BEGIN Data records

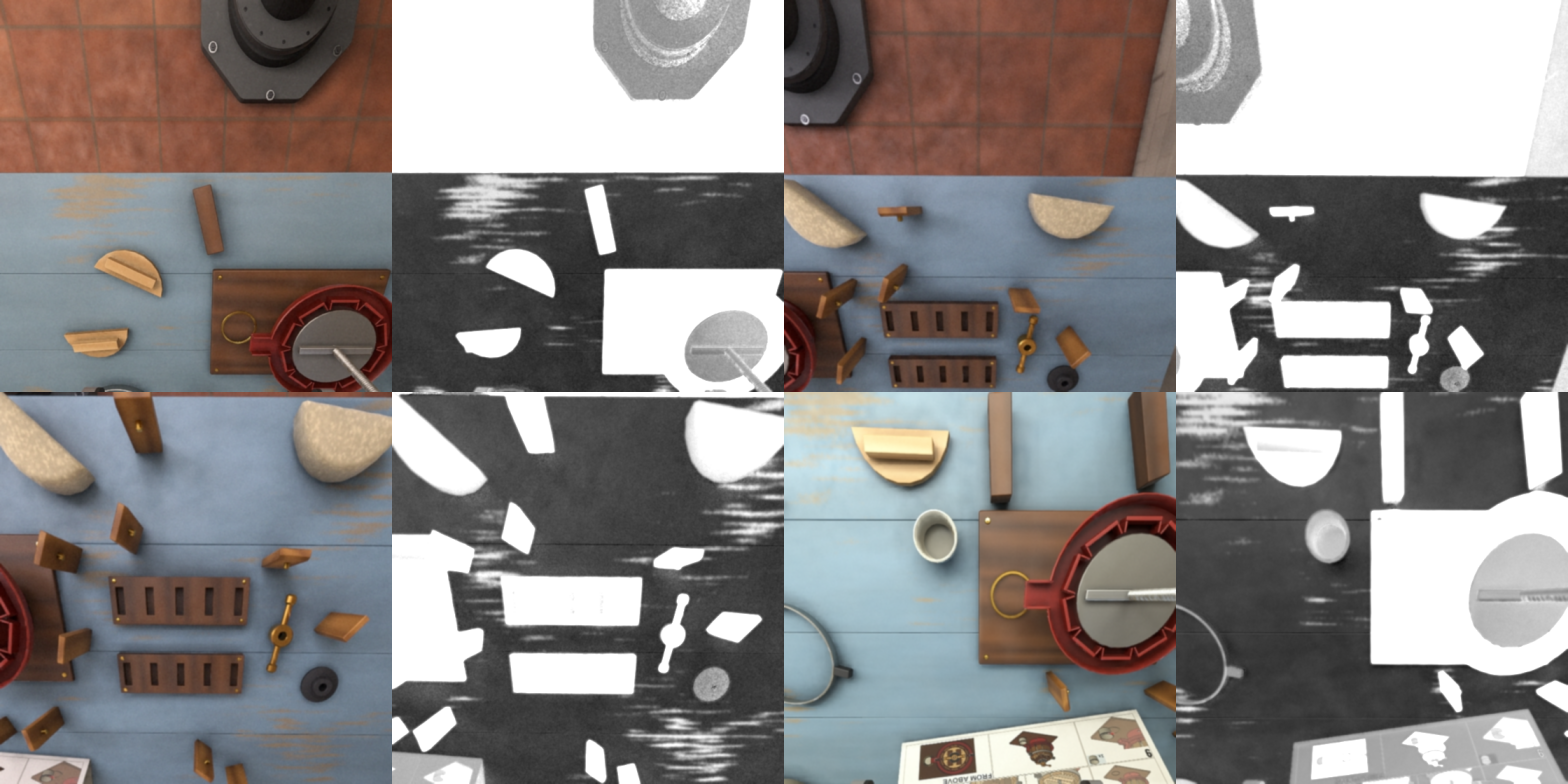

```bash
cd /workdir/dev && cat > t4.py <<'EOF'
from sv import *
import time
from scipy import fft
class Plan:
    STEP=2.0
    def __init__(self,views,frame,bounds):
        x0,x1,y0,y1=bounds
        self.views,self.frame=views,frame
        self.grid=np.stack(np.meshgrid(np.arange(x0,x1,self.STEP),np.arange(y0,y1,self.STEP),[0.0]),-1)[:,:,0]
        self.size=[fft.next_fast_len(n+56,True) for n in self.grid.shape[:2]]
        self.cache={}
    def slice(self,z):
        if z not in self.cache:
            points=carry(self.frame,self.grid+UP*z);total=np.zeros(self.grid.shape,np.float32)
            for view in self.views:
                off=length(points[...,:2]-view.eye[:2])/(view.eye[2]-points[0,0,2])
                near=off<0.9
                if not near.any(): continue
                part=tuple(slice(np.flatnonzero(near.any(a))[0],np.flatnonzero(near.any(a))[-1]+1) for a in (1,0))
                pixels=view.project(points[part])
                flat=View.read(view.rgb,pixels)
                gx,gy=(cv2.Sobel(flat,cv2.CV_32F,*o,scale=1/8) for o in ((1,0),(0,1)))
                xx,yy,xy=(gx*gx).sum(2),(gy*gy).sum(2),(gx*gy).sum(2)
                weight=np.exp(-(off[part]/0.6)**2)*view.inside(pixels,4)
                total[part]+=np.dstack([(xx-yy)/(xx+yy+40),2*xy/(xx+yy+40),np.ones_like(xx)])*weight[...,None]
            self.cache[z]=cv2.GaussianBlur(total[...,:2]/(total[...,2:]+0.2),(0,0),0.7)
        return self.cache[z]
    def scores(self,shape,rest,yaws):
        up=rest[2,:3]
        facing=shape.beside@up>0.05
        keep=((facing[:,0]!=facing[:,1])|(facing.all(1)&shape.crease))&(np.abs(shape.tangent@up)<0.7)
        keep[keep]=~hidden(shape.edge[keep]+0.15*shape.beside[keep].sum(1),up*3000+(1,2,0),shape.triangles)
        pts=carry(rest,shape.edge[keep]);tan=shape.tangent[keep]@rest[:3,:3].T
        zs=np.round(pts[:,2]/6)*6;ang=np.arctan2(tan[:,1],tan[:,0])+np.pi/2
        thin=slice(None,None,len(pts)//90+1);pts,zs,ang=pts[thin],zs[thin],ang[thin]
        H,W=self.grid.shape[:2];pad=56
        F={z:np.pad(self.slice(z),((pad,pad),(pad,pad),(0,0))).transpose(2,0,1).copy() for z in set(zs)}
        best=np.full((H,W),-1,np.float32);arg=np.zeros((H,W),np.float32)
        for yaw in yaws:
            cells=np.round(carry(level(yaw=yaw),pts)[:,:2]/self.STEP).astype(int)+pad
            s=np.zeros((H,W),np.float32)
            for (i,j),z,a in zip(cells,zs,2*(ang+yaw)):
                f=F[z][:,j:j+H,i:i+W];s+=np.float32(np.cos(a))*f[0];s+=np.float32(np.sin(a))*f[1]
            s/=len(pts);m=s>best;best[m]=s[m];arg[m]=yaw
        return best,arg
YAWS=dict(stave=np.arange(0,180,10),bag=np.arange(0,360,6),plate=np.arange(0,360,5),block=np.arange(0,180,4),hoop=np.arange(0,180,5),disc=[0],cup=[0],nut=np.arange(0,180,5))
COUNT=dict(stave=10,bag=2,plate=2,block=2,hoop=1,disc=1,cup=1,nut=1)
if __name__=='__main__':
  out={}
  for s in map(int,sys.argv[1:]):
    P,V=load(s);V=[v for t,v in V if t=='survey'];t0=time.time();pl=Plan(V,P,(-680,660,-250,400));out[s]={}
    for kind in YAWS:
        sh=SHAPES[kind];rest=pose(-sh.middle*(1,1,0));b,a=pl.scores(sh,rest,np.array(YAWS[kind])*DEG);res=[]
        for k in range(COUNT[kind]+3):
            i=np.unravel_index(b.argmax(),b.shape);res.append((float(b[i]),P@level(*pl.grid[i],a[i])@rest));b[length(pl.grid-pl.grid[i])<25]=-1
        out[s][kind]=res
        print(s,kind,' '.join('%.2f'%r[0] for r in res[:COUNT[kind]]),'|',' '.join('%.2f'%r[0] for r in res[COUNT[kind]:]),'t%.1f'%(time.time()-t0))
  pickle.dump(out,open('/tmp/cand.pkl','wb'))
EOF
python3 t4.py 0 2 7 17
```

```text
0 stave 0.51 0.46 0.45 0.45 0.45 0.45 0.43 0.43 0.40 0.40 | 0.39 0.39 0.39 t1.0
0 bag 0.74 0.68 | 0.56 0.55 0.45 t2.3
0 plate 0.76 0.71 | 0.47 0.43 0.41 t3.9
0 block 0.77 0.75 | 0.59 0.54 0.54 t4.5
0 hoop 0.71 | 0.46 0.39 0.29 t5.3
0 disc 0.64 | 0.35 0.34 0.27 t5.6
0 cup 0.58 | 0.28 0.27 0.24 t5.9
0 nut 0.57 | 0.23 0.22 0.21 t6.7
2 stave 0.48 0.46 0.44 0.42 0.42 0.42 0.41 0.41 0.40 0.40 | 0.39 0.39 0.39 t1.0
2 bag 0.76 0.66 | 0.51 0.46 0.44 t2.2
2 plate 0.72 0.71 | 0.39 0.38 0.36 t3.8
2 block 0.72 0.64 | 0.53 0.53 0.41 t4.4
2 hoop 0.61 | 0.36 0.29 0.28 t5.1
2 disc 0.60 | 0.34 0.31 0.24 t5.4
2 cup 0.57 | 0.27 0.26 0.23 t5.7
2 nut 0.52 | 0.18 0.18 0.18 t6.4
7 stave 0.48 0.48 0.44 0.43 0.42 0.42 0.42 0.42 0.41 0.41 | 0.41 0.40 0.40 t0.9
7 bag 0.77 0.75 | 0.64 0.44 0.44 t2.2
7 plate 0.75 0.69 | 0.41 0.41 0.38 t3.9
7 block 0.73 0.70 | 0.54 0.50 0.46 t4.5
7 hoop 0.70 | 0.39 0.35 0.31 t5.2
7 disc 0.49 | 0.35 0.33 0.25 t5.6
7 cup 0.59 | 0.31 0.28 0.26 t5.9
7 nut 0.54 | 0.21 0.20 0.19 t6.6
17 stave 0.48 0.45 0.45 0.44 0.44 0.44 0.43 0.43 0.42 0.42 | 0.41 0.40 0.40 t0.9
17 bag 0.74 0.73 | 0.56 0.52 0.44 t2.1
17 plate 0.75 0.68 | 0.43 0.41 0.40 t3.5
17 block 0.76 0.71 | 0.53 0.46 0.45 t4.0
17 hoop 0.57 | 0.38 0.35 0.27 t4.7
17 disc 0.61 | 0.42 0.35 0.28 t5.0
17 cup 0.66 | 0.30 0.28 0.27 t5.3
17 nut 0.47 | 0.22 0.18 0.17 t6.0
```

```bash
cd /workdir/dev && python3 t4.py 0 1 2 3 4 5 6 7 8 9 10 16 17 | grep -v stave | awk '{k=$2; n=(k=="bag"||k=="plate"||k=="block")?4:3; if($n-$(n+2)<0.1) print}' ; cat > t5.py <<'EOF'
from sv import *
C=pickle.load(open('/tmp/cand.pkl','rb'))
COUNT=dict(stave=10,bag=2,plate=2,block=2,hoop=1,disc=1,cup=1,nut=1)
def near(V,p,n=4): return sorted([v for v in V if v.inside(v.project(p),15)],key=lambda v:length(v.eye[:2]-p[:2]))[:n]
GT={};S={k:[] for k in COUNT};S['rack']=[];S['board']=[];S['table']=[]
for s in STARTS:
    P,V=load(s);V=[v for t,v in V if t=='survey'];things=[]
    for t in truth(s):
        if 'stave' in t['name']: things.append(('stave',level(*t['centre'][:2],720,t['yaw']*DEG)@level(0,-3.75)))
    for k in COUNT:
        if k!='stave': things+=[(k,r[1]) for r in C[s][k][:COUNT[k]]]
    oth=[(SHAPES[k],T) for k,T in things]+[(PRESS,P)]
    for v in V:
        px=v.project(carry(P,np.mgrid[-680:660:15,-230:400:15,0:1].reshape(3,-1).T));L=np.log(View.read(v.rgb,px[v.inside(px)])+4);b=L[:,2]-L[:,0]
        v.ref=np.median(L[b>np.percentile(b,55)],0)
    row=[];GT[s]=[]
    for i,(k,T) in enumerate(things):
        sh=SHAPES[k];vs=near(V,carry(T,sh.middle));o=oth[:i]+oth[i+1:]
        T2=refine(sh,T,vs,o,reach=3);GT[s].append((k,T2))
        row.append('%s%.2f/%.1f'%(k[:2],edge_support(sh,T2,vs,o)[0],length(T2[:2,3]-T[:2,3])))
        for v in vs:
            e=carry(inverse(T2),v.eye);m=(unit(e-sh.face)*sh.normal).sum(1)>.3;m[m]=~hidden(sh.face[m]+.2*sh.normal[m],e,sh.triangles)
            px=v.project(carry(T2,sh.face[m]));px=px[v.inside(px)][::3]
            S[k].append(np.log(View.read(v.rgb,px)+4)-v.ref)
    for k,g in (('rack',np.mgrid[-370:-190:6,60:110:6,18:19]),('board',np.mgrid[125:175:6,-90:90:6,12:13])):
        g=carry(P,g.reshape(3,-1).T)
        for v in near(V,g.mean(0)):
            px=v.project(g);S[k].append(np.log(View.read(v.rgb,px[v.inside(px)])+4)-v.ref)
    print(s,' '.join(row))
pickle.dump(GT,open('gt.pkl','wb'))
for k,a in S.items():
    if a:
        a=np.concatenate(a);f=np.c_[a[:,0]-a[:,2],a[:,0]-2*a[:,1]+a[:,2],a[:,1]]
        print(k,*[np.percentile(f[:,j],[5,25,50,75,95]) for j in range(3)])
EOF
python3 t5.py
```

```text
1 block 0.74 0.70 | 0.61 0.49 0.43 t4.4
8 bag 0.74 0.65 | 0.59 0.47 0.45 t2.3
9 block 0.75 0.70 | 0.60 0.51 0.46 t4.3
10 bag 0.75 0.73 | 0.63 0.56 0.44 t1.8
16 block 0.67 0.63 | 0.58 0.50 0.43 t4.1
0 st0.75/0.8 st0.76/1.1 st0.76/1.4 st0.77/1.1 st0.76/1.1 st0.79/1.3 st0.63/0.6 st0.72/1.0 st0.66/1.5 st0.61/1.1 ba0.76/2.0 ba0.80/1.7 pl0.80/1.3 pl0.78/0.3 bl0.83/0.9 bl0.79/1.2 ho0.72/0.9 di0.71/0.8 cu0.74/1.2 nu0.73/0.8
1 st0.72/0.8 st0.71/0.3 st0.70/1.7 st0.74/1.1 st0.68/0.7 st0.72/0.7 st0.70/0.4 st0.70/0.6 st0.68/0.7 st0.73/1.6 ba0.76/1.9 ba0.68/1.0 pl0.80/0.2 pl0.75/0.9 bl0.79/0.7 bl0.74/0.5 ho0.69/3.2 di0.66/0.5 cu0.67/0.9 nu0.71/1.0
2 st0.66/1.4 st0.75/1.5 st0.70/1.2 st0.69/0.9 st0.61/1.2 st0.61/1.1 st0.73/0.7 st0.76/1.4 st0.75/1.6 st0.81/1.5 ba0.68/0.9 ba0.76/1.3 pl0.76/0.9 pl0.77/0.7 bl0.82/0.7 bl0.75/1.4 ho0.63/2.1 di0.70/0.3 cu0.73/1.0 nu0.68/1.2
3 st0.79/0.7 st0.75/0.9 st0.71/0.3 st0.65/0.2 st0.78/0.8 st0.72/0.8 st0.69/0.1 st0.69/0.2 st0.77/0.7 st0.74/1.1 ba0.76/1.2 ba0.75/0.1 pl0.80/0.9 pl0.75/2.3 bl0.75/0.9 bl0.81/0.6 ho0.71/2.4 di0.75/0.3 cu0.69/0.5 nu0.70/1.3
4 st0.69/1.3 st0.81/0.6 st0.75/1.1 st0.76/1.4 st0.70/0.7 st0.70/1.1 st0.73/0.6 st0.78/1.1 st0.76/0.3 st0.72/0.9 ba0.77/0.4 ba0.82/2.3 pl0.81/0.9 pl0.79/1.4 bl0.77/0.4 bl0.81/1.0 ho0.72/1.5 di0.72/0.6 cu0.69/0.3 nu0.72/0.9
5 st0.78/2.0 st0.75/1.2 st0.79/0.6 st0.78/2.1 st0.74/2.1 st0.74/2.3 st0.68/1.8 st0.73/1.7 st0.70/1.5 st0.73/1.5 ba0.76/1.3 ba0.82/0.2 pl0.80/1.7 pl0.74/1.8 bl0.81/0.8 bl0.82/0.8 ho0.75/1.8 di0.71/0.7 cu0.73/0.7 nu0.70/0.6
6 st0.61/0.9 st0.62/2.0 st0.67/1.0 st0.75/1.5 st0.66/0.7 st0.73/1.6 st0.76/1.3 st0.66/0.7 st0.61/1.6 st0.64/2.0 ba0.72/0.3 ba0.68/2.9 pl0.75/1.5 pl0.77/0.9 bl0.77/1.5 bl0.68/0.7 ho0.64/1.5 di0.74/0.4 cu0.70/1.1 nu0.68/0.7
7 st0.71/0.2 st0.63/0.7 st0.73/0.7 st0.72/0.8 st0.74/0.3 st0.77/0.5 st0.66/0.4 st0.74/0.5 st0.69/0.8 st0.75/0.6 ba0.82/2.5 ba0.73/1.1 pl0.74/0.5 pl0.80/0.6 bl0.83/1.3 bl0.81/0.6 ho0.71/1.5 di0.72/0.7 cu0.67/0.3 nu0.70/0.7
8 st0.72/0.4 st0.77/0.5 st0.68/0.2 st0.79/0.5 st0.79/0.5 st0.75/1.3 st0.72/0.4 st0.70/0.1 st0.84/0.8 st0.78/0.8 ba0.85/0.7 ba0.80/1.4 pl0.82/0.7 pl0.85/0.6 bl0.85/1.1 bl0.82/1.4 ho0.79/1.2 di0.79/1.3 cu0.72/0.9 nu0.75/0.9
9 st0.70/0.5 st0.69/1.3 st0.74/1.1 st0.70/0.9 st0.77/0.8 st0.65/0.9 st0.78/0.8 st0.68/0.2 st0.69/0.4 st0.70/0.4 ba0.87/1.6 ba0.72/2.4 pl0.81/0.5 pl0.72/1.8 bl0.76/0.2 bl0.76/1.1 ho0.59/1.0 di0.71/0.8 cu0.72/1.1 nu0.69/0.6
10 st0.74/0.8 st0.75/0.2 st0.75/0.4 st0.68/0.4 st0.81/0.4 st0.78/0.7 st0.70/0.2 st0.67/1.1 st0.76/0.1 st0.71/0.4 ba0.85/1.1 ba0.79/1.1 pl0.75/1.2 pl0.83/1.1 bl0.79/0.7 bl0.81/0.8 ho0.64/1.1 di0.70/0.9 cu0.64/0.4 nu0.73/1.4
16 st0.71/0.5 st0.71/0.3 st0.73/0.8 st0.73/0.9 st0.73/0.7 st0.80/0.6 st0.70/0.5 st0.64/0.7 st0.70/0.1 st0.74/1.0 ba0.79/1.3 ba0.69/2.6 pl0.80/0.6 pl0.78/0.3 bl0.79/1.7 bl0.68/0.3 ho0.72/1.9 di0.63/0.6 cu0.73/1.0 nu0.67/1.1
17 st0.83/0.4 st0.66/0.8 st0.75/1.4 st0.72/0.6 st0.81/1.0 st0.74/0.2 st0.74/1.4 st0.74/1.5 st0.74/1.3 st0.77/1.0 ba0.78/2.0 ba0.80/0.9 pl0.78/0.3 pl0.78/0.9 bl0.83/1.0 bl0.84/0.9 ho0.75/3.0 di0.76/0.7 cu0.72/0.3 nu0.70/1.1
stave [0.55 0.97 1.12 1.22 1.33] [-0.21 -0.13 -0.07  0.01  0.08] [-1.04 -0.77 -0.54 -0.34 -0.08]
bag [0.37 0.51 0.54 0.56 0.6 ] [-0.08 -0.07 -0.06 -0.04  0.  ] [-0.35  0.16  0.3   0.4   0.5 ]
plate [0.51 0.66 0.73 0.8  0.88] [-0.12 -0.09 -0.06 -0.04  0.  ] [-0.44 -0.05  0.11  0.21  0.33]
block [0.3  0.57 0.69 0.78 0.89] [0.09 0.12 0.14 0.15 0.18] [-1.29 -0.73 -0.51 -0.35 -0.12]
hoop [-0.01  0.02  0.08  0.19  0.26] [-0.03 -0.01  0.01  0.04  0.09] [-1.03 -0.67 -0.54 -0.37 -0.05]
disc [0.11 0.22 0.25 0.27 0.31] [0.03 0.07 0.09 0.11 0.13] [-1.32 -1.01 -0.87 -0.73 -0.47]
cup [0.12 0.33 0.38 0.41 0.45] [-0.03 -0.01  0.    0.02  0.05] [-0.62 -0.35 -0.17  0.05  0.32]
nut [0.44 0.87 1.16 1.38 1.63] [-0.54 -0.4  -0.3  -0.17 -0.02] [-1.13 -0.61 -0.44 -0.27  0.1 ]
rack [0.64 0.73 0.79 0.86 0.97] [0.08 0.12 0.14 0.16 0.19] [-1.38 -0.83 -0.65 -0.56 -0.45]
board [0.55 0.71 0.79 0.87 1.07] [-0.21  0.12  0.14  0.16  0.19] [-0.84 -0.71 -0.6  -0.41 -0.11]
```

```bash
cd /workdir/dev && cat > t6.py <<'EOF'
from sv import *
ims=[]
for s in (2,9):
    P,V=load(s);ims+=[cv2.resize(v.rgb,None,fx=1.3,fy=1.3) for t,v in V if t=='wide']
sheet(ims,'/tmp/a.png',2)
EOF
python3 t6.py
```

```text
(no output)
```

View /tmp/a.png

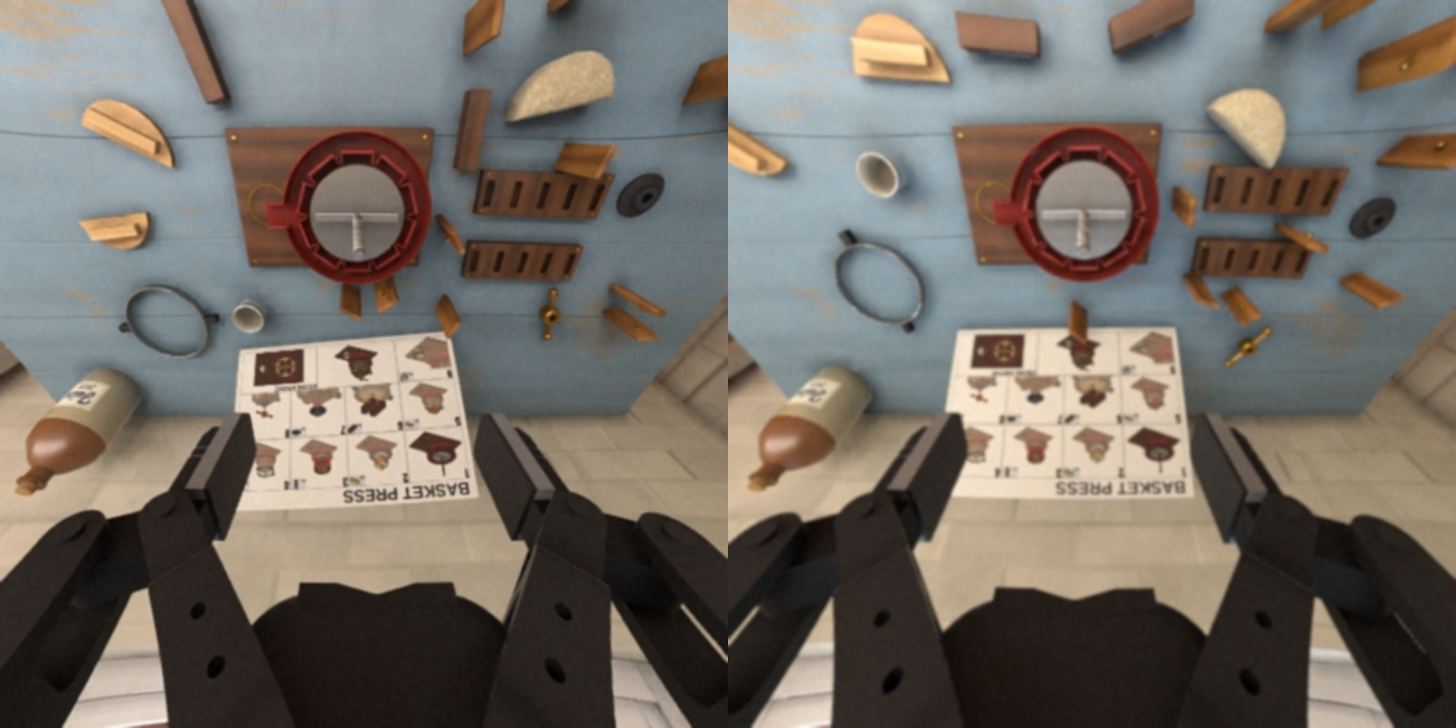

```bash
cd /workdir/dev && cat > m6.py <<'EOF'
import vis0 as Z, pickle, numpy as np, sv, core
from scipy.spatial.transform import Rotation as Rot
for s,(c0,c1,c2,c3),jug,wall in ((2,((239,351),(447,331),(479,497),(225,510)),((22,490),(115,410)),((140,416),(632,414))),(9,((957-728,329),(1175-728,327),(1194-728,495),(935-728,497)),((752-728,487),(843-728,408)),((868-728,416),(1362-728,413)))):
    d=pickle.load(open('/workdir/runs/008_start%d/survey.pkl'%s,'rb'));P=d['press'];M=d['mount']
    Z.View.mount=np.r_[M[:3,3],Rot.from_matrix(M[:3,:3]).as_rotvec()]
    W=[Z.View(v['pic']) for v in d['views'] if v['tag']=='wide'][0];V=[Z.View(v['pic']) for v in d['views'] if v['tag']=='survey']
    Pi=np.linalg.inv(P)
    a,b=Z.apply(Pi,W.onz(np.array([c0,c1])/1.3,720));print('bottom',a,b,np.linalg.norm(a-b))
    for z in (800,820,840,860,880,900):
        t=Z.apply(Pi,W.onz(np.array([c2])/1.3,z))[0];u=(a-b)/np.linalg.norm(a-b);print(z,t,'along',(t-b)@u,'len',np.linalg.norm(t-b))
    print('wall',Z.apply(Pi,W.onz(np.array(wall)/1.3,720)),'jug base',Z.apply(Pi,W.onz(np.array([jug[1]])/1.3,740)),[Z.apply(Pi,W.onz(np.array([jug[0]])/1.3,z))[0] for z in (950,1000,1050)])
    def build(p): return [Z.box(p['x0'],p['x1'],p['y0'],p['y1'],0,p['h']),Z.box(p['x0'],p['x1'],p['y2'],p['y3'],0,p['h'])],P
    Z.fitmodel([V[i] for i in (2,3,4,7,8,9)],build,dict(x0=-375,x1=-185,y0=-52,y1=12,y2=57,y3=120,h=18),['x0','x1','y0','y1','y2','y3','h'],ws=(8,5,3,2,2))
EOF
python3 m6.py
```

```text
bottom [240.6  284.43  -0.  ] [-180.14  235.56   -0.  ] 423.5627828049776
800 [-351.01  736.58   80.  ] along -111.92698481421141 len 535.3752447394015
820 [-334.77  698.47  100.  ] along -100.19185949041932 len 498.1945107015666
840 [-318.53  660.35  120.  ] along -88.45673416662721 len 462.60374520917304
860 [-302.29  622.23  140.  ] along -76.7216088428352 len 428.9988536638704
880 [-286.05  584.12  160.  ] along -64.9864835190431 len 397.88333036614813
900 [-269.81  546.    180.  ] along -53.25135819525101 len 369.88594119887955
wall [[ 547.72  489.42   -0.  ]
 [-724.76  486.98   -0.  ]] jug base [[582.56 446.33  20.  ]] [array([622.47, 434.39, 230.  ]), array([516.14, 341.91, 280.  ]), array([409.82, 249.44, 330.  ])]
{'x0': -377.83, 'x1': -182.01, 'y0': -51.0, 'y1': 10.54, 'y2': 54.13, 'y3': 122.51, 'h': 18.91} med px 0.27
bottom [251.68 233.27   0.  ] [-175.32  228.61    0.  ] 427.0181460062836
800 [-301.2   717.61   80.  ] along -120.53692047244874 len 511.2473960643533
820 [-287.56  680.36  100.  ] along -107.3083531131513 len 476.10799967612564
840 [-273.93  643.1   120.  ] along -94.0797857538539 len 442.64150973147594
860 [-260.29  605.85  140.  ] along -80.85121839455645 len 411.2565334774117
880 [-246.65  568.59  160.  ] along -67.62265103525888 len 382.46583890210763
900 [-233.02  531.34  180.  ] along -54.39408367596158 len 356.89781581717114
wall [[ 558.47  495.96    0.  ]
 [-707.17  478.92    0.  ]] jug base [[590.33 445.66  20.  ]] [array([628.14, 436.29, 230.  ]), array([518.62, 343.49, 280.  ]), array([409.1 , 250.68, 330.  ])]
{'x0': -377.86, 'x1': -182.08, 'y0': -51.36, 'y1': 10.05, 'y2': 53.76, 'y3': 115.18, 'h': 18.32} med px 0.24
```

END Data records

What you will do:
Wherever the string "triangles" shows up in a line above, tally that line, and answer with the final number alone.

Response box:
2